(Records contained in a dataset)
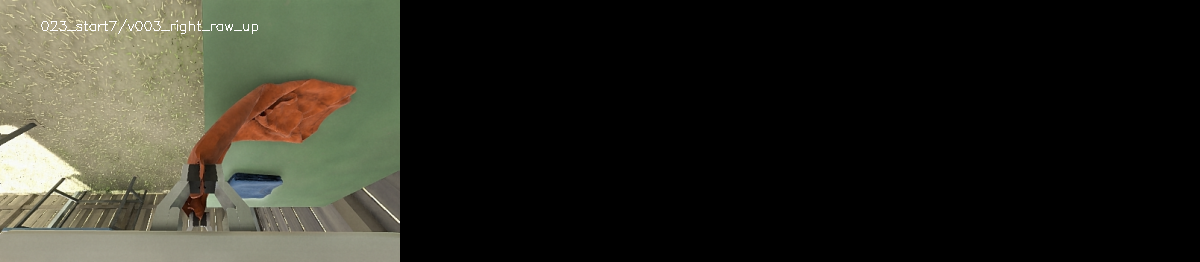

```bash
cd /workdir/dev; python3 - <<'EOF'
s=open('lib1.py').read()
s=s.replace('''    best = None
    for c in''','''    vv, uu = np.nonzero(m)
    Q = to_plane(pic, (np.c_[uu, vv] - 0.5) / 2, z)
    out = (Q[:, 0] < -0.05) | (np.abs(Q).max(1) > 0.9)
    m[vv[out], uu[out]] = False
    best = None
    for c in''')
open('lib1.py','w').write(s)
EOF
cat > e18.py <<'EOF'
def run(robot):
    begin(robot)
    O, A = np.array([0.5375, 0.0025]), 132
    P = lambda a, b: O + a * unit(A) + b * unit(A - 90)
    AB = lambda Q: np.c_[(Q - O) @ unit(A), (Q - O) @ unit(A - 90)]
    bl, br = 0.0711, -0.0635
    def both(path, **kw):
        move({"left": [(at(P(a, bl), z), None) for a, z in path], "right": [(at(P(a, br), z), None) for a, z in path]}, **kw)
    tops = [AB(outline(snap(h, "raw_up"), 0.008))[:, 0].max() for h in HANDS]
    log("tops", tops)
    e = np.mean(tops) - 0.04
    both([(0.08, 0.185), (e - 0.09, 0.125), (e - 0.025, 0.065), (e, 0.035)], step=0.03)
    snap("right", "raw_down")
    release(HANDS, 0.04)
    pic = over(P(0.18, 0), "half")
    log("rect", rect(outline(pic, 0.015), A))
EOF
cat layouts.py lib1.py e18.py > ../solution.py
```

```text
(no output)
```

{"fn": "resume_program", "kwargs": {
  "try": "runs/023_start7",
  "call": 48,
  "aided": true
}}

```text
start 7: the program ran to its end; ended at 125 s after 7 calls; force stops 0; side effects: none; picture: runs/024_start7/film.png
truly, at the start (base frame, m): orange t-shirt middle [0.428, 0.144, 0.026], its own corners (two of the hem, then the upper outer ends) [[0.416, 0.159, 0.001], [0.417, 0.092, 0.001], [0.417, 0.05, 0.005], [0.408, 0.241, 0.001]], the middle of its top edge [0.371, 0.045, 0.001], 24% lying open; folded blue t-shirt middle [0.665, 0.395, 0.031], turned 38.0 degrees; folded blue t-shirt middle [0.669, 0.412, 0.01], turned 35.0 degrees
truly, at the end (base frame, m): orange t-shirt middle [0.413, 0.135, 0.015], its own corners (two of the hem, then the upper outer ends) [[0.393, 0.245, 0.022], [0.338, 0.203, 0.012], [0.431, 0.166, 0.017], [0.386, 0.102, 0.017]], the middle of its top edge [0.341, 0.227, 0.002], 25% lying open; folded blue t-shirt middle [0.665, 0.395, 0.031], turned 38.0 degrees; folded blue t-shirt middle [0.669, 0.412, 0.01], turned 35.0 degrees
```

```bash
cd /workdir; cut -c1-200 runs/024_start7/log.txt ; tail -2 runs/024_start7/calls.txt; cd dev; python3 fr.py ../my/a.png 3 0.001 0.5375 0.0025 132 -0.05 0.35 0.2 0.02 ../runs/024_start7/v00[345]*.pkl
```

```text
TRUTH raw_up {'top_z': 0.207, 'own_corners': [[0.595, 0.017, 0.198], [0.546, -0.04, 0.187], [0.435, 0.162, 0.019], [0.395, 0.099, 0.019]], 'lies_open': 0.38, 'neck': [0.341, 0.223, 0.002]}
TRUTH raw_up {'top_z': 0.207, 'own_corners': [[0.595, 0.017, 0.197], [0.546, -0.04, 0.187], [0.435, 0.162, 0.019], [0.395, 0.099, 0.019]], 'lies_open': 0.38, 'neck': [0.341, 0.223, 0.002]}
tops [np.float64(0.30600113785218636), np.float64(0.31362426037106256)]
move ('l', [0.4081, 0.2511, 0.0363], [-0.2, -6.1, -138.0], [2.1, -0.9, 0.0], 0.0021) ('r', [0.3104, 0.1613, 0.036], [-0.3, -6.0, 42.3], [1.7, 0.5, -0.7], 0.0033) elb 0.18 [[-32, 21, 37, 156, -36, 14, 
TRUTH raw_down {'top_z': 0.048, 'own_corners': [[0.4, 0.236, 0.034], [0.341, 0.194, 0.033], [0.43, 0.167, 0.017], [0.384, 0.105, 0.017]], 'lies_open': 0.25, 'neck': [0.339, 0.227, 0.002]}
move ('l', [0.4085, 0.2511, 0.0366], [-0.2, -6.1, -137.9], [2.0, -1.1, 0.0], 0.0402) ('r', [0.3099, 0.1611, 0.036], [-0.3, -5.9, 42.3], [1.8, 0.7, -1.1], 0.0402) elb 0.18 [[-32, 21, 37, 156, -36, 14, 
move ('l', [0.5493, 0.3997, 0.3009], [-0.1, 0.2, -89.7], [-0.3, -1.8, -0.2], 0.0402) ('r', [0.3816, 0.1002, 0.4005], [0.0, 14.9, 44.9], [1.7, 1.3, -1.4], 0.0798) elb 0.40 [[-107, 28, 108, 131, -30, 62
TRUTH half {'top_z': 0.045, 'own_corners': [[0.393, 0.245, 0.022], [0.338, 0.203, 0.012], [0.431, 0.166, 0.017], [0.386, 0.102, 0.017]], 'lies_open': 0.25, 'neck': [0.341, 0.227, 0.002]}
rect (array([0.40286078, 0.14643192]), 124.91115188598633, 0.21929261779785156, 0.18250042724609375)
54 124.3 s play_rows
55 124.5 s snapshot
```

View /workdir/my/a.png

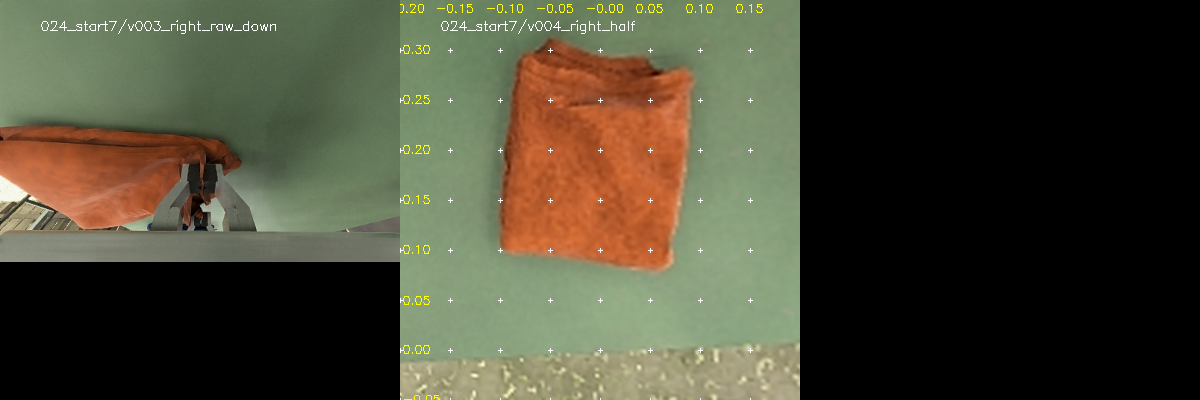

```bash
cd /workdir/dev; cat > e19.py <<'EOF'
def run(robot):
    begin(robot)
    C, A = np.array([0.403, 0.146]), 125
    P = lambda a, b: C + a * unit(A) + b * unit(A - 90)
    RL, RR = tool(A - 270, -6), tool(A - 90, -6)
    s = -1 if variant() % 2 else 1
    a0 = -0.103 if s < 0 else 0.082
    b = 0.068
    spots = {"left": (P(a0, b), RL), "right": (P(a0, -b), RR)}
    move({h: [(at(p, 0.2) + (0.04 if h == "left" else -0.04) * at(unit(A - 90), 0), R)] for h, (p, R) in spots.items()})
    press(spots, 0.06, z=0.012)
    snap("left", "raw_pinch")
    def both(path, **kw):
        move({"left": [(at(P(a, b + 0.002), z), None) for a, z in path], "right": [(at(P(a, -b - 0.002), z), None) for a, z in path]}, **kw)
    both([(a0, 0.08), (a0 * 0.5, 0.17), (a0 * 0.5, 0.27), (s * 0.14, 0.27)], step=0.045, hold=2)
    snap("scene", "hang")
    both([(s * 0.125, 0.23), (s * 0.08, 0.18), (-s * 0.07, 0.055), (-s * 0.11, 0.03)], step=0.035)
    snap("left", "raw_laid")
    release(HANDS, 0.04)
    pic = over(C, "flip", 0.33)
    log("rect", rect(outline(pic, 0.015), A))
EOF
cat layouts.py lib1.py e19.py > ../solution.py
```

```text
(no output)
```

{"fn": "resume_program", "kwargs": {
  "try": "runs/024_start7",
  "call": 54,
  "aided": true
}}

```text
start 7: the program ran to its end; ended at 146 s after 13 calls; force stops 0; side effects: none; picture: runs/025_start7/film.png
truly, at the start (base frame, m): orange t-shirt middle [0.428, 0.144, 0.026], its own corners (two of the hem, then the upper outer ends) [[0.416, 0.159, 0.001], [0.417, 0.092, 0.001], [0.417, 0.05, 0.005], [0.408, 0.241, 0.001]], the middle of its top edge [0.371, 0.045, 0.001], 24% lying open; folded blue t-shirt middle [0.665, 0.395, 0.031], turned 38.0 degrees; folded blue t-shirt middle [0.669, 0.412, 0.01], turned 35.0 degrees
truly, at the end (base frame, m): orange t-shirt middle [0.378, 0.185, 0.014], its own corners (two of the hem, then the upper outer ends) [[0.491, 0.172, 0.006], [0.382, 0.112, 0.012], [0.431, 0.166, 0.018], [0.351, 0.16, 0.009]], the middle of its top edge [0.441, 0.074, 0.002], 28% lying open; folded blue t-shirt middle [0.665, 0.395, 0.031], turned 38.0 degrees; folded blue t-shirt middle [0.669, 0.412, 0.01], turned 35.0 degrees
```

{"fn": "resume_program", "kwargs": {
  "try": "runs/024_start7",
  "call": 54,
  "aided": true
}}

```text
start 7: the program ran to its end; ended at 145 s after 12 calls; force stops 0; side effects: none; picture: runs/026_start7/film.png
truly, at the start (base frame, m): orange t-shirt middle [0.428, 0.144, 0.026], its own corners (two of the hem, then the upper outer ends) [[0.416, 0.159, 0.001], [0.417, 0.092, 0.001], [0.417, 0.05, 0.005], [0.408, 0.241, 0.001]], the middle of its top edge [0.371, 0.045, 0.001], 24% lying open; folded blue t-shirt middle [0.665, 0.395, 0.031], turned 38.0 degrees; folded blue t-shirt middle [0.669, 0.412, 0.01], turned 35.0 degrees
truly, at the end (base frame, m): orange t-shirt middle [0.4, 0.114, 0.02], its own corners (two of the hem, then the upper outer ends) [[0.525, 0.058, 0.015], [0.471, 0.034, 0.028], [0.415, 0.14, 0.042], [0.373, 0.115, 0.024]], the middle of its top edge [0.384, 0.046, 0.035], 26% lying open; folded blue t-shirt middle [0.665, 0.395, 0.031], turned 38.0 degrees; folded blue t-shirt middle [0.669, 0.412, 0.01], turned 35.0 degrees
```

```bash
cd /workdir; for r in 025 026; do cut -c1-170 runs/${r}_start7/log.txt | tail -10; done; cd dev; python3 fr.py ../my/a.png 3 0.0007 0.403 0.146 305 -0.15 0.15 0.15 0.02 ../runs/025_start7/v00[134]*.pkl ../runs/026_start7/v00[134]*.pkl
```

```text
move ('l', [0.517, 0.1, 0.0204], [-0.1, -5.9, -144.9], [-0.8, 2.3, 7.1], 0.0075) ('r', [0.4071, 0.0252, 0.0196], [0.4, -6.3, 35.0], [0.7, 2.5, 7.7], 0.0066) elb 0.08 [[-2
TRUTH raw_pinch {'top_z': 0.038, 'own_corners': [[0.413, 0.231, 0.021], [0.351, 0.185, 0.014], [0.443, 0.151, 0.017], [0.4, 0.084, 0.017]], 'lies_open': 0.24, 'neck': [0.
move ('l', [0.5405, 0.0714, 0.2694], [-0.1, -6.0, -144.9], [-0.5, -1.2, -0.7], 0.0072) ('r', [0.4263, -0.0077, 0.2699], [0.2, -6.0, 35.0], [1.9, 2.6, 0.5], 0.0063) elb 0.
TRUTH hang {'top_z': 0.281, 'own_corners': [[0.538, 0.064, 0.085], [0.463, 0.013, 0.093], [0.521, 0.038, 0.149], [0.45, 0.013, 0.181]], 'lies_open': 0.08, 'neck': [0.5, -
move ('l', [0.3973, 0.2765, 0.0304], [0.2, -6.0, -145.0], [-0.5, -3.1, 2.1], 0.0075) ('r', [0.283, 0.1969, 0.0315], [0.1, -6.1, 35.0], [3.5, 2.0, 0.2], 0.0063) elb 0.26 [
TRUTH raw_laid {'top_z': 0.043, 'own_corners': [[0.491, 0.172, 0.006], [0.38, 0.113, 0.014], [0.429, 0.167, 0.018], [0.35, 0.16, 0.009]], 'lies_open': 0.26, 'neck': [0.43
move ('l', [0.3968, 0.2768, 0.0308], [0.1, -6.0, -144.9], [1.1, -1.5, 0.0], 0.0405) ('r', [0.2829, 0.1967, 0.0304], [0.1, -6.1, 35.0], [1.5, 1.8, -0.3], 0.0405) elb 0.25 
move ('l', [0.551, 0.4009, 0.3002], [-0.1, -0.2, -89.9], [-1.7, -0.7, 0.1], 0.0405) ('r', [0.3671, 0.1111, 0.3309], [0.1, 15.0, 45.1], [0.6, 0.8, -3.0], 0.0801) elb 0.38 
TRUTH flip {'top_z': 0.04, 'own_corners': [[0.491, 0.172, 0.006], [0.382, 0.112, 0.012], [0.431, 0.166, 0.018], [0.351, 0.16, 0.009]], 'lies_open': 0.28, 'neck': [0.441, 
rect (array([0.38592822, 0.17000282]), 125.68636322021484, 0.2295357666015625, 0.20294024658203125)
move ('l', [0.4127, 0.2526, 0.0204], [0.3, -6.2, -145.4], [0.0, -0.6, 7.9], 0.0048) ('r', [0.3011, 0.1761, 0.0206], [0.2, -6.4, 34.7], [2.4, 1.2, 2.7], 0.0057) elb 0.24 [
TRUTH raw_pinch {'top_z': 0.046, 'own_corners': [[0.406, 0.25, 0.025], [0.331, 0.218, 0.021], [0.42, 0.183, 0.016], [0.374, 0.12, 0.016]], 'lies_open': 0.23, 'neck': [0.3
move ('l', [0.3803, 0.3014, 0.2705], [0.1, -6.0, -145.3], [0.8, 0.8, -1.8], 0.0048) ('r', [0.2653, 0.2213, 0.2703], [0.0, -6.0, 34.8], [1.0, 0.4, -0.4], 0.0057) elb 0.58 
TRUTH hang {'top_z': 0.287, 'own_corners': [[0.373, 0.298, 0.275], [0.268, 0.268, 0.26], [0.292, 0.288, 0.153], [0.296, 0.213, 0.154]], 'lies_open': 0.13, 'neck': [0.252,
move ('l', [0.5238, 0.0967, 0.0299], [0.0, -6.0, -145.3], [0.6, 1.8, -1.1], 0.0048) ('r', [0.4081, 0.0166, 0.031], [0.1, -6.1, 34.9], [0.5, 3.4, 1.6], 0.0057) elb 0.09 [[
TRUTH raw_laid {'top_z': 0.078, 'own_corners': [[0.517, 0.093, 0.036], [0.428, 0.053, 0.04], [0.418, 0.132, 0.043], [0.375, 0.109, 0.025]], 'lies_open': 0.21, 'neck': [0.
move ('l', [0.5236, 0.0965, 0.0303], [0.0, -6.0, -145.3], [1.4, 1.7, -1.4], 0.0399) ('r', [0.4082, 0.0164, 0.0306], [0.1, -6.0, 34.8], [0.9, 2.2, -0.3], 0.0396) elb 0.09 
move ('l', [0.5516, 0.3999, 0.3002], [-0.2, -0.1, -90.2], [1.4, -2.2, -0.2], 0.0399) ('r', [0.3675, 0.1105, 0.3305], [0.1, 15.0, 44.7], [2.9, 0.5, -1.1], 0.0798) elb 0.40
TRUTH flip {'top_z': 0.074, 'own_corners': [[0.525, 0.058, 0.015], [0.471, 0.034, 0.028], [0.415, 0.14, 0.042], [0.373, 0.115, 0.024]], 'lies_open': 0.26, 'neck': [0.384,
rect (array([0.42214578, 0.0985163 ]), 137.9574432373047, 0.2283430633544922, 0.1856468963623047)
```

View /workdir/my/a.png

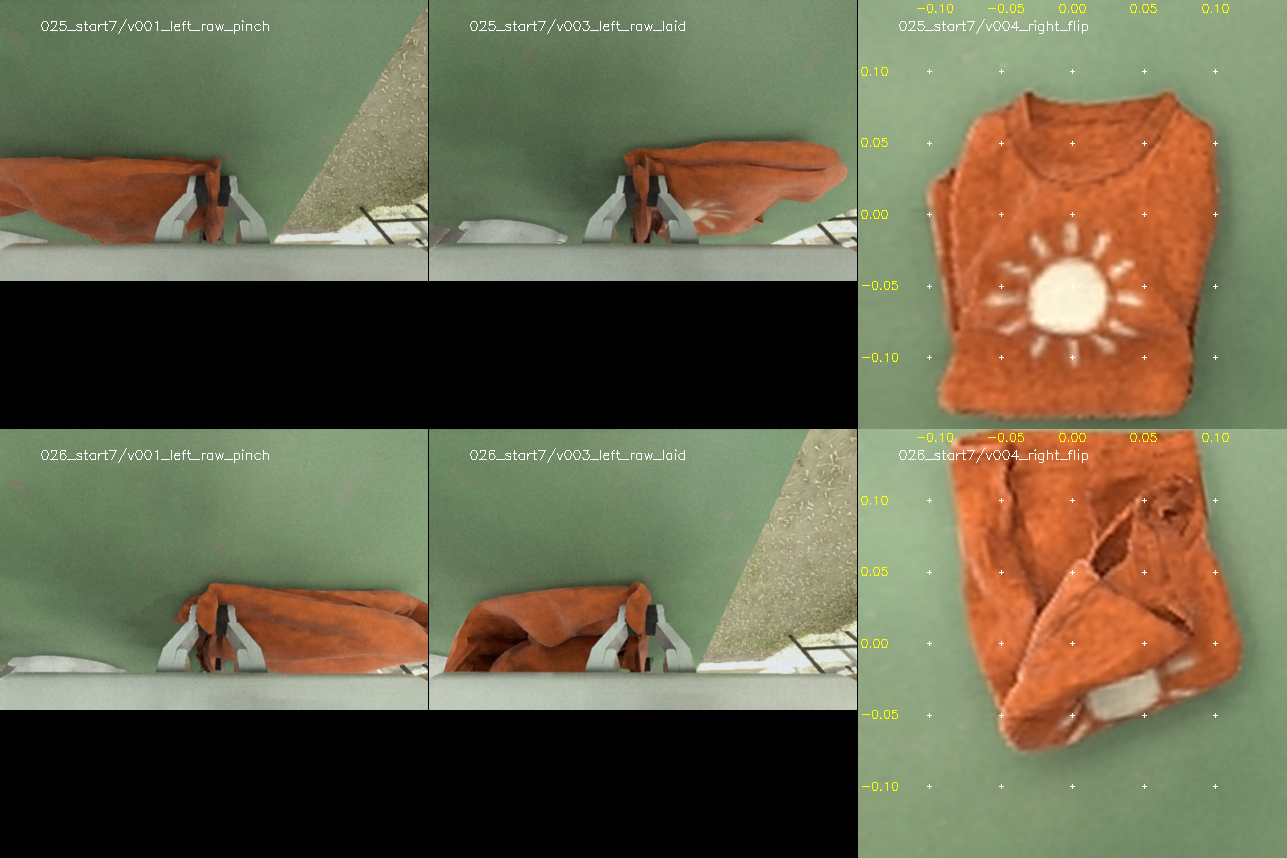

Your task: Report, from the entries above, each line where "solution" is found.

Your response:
cat layouts.py lib1.py e18.py > ../solution.py
cat layouts.py lib1.py e19.py > ../solution.py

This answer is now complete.